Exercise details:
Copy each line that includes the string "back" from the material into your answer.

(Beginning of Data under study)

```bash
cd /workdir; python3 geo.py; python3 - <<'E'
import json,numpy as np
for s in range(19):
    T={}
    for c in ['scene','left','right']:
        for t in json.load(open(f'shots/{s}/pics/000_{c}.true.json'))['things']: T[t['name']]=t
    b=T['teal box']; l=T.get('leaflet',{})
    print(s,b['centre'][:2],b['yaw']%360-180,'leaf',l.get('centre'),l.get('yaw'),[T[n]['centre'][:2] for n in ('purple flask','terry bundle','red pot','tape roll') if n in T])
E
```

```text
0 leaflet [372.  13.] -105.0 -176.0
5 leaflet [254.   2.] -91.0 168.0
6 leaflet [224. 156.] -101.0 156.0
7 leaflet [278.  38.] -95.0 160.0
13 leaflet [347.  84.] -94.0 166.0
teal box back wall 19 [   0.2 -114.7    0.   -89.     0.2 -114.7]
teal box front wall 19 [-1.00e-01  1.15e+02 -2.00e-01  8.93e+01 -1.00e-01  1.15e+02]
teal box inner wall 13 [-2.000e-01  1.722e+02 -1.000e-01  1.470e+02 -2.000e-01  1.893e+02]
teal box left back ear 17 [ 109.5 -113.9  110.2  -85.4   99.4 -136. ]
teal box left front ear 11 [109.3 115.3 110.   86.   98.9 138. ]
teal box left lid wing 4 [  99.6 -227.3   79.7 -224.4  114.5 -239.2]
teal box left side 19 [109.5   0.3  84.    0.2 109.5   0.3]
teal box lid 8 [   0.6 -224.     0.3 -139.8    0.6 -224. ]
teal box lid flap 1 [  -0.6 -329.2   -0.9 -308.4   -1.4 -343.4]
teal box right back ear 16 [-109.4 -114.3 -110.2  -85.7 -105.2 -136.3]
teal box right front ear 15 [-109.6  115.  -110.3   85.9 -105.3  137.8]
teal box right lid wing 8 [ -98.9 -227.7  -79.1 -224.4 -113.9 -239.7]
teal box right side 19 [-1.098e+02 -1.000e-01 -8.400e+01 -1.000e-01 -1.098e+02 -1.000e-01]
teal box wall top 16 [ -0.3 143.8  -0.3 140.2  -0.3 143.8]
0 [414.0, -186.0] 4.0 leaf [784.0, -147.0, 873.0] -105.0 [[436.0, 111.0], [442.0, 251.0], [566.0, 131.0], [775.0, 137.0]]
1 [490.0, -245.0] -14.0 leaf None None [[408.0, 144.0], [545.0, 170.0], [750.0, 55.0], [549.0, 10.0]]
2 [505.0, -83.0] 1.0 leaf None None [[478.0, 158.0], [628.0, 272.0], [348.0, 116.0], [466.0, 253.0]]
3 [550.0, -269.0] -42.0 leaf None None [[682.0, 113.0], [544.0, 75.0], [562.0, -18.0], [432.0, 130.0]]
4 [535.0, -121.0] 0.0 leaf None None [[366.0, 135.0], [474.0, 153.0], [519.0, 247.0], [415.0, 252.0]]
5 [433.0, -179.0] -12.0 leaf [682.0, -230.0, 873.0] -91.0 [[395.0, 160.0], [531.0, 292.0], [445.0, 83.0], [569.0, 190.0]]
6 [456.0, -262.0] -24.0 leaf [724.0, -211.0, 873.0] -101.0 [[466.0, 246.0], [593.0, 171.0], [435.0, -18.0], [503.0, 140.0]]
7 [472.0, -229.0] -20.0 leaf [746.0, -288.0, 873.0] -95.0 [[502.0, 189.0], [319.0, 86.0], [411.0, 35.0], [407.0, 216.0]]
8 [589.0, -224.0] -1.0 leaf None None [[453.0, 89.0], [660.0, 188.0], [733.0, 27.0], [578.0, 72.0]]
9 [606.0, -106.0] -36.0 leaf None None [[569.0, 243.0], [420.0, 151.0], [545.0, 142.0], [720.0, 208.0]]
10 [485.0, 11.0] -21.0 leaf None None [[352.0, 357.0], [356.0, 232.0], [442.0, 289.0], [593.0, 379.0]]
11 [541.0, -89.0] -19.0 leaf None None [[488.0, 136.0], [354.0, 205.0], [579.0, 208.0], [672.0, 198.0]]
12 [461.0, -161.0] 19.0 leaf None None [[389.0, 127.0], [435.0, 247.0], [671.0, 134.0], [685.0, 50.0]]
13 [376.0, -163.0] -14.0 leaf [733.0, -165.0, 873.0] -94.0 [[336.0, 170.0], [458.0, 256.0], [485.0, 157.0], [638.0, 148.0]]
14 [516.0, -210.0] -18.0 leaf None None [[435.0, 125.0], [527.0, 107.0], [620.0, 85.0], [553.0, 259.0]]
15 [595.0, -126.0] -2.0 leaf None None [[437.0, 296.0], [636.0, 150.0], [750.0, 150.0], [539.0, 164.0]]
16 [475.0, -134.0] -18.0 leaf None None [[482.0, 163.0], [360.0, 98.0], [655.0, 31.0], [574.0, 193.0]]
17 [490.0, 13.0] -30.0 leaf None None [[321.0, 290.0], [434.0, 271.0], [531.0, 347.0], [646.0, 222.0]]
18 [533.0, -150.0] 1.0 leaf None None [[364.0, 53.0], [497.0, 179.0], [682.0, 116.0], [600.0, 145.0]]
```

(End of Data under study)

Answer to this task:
teal box back wall 19 [   0.2 -114.7    0.   -89.     0.2 -114.7]
teal box left back ear 17 [ 109.5 -113.9  110.2  -85.4   99.4 -136. ]
teal box right back ear 16 [-109.4 -114.3 -110.2  -85.7 -105.2 -136.3]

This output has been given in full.